What were these lines? It takes some imagination, but I believe they marked some sort of 'ritual procession'. In this regard they were comparable to the lines painted on some squares where military parades are regularly held. Yet I am pretty much convinced, that these processions had a profoundly religious character in the case of the Minoan 'palaces'. They lead from one side through courts to the central 'plaza'. But their route is not accidental: they typically pass beside the three strange well-like holes variously interpreted as granaries, cisterns or some other objects. The most acceptable explanation is that these were some kind of "sacred repositories".

Another really interesting fact is the presence of the "tripartite" buildings and altars. This means a typical arrangement of structures: three wings, with a slight elevation of the middle one. I cannot resist the theory that the "tripartite" altars served some divine trinity, so characteristic of the Mycenean religion. The Pylos tablets supply us with a number of such divine trinities: such as Diwia, Iphimedeia and Perswa or that of Poseidon, Qowia and Komawenteia.
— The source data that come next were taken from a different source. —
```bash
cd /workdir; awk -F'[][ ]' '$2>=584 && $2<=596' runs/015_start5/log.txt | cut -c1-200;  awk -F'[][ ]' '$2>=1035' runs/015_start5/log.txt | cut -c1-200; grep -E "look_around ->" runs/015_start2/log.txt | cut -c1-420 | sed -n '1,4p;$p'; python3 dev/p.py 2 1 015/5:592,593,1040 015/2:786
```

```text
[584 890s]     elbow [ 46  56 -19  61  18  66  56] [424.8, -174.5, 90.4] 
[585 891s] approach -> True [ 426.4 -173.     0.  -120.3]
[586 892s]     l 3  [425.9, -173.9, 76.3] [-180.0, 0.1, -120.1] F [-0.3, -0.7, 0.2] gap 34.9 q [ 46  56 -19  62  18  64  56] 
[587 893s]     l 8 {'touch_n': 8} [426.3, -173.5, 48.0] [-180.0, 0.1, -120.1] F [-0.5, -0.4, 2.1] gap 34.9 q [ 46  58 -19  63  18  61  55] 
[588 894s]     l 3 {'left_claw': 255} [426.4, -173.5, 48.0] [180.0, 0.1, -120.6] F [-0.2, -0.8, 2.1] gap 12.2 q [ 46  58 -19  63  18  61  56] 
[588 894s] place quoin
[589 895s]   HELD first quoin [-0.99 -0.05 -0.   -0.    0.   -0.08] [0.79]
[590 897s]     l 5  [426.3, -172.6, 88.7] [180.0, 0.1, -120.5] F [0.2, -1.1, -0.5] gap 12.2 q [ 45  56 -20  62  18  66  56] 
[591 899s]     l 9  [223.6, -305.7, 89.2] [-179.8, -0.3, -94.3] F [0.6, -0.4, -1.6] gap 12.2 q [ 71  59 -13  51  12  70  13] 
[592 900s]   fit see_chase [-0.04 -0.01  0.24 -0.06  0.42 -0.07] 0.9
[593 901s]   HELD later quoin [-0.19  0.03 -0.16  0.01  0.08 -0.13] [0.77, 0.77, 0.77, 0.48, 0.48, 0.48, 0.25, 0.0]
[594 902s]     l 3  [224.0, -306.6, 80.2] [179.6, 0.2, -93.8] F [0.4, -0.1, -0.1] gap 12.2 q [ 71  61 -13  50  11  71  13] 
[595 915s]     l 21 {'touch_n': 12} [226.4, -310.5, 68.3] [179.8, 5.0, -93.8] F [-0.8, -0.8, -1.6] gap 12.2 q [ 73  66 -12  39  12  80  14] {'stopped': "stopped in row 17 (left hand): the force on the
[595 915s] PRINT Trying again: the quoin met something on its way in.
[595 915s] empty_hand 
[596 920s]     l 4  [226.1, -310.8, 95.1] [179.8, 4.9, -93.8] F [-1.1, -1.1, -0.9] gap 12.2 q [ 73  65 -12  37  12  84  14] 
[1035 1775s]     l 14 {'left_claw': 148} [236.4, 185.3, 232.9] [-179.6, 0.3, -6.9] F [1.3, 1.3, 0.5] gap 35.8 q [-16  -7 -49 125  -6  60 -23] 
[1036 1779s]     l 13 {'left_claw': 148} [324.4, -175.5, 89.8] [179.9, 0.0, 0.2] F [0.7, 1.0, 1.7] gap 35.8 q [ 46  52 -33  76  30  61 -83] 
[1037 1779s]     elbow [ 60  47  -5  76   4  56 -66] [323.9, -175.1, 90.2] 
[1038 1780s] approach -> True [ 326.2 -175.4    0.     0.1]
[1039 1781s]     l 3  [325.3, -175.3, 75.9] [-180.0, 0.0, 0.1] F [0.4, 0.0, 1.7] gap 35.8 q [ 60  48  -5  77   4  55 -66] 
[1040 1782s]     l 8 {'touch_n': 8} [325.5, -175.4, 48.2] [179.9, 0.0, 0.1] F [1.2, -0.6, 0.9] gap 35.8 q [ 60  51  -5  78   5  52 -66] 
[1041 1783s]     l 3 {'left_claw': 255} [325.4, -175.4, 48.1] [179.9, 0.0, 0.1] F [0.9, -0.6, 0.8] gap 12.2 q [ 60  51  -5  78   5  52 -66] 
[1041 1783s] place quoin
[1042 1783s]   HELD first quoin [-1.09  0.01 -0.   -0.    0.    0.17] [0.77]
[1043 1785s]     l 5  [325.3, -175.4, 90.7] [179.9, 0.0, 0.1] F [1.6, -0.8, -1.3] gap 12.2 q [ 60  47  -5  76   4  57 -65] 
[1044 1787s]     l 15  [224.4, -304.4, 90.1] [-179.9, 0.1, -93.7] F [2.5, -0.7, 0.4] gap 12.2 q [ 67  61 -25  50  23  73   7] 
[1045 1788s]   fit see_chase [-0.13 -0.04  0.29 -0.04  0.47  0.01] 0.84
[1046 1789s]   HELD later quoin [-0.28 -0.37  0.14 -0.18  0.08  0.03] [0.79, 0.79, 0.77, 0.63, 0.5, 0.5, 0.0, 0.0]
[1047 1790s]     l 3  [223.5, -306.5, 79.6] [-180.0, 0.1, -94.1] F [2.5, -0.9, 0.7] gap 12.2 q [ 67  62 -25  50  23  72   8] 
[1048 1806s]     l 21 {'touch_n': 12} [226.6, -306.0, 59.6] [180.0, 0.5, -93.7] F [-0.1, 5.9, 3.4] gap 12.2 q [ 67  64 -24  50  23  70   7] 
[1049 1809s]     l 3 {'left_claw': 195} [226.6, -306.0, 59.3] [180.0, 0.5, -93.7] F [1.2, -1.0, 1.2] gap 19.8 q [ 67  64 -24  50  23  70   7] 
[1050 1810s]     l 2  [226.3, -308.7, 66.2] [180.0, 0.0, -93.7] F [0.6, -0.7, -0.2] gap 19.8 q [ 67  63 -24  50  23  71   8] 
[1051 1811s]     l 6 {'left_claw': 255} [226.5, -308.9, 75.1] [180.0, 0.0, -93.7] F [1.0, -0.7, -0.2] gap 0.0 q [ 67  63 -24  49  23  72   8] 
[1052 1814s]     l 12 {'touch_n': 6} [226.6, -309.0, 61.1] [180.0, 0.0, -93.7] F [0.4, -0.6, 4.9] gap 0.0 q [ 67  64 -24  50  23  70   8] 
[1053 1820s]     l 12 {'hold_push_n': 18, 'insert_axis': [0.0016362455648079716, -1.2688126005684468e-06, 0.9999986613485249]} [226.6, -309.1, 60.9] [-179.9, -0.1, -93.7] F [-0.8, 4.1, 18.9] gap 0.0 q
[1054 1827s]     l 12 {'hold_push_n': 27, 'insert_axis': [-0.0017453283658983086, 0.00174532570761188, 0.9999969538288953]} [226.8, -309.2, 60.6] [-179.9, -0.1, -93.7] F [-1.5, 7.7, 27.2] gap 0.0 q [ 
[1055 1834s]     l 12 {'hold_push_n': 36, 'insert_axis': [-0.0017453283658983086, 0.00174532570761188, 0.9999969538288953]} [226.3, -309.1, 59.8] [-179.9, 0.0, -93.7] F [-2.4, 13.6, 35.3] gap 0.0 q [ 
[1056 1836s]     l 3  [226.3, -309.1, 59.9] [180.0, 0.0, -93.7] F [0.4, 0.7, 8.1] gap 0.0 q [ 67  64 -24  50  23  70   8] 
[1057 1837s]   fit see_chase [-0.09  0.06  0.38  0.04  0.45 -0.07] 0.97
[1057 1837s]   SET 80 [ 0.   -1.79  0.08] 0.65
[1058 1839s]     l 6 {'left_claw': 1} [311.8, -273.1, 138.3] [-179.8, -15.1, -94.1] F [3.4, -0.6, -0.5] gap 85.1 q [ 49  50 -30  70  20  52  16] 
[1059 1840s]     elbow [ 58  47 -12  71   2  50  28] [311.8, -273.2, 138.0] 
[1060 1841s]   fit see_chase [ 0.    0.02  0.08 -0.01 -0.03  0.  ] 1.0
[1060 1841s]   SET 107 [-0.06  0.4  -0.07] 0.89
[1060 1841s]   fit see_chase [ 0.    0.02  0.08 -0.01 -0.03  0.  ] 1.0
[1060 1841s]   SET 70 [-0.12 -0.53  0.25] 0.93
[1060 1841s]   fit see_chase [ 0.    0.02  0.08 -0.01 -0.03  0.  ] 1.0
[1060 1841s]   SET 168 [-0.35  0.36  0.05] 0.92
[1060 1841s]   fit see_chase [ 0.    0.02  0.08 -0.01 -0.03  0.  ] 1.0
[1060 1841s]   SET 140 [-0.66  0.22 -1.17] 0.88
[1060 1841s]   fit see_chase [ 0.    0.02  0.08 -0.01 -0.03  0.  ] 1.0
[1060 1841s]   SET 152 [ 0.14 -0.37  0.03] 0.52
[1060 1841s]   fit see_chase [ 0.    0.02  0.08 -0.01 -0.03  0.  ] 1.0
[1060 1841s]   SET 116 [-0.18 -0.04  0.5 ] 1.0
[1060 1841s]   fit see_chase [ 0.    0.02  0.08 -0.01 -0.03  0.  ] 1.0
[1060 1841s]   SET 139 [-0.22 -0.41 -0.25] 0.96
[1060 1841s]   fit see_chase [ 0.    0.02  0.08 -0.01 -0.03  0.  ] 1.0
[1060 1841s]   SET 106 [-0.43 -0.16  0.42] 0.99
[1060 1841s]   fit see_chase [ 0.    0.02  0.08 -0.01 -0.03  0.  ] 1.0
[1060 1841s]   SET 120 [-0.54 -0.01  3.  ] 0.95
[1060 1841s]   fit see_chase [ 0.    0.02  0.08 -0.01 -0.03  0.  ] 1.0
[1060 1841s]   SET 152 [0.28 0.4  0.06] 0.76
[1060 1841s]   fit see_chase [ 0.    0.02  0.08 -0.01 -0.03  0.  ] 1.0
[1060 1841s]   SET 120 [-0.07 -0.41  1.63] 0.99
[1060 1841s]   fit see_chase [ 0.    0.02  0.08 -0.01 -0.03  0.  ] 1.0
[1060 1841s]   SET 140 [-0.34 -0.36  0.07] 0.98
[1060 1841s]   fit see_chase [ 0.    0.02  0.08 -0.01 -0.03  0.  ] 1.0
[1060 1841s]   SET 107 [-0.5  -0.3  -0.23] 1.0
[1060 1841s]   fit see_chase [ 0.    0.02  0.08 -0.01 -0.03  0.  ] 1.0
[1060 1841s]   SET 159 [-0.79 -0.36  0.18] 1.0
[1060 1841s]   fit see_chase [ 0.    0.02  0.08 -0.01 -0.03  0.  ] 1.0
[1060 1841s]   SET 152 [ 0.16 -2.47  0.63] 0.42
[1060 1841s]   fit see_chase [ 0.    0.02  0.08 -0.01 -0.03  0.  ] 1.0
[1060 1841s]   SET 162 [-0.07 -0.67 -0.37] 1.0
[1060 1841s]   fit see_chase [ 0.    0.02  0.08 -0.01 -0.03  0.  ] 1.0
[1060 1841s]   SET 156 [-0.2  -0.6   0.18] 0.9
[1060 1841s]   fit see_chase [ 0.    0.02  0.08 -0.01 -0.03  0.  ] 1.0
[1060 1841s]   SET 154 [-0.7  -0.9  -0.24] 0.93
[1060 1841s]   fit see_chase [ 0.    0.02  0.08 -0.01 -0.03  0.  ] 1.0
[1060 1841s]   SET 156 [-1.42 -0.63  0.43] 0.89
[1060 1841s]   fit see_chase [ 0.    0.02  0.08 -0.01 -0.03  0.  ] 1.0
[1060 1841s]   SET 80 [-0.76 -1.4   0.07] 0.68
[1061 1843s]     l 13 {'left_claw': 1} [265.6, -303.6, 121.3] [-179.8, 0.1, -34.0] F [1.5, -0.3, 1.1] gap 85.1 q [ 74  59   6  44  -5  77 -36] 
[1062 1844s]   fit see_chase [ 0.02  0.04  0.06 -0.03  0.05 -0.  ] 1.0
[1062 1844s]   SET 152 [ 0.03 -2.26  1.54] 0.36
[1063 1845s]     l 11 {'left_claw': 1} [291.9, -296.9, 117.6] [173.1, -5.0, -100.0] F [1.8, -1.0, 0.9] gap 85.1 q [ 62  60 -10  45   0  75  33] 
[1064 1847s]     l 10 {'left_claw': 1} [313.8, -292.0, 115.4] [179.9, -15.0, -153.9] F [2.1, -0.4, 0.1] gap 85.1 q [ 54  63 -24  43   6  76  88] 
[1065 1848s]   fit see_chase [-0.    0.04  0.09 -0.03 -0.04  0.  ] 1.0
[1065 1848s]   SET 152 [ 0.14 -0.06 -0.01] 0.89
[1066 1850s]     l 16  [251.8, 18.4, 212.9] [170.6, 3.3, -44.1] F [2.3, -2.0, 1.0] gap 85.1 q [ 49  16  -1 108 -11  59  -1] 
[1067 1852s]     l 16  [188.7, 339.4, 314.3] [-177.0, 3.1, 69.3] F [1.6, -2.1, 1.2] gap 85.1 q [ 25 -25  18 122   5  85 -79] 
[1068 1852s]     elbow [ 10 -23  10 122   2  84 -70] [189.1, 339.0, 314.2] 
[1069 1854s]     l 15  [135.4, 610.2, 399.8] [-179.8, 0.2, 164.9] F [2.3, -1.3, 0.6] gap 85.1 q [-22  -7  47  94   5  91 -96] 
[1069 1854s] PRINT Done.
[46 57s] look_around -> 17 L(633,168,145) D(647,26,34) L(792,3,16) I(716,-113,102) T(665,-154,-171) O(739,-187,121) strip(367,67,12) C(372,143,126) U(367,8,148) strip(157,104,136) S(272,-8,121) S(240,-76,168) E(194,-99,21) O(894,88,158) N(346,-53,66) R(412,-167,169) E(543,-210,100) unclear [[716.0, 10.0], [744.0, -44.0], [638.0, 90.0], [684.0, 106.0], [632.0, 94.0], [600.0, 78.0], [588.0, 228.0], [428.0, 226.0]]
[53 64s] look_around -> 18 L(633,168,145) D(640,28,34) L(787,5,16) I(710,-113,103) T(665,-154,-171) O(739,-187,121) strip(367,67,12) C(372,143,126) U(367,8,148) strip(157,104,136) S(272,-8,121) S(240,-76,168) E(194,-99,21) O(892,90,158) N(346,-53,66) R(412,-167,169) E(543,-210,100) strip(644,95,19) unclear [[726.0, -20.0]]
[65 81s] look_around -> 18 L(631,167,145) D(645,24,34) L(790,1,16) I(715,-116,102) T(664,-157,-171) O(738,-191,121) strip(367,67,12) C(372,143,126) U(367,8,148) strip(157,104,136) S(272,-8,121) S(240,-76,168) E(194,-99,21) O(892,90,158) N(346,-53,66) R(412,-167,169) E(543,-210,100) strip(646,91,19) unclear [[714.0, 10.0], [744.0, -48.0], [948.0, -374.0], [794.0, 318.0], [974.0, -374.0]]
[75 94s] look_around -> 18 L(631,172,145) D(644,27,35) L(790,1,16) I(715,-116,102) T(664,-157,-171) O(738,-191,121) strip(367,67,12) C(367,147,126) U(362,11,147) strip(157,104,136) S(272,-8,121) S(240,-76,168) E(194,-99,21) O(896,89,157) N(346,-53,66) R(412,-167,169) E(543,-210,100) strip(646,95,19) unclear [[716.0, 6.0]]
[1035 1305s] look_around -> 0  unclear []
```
Once we have accepted the fact that these 'palaces' could have been in fact sanctuaries (perhaps also housing some theocratic governing body, explaining the large storage buildings and the tablets' reference to taxation), we may explain another strange fact. After the decline of the Minoan age, most part of the palaces were destroyed, yet the cities continued to flourish in the classical era and beyond. The place of palaces lied somewhere not far from their agoras (marketplaces). While most of the buildings were indeed left to collapse, some parts continued to see use in the Classical Greece as well. Strangely enough, both at Knossos and Phaistos, temples of Rhea were constructed above the once-mighty complex.

Could this be a coincidence? I highly doubt it. People are much more conservative in religion than in earthly things: thus if a temple is destroyed, they often construct the new one directly above the ruins (given that the cult survives). This is exactly how the mighty temple-mounts of Mesopotamia (the ziggurats) gained their form: during millenia, the ruins of previous temples have raised the ground below the temples of Uruk or Eridu, and this 'holy design' was avidly copied and simulated by later architects. So the mere fact that the temples were (re)built above the ruins, indicate that they were previously important sites of the cult of Rhea.

Rhea was undoubtedly an important goddess of the Minoan civilisation. The London Medical Papyrus even mentions a god Raziya as 'great god' of Keftiu (cited from the works of Peter W Haider), implying its high status, an perhaps even its role as the head of the pantheon. Apart from the identification issues (more about this papyrus in a later post), it is tempting to believe that Raziya was indeed Rhea, and that she was the head of the Minoan pantheon, a true 'Great Goddess', whose cult and importance was partially preserved in the classic era. Do not forget though, that having a female figure as the head of the pantheon has nothing to do with societal structure: The ancient Irish pantheon being led by a goddess does not imply that Celts were either matriarchal or matrilinear. It is still pretty much likely that the Minoan society recorded relations on a patrilinear basis and had male rulers, just as all neighbouring civilisations of that age.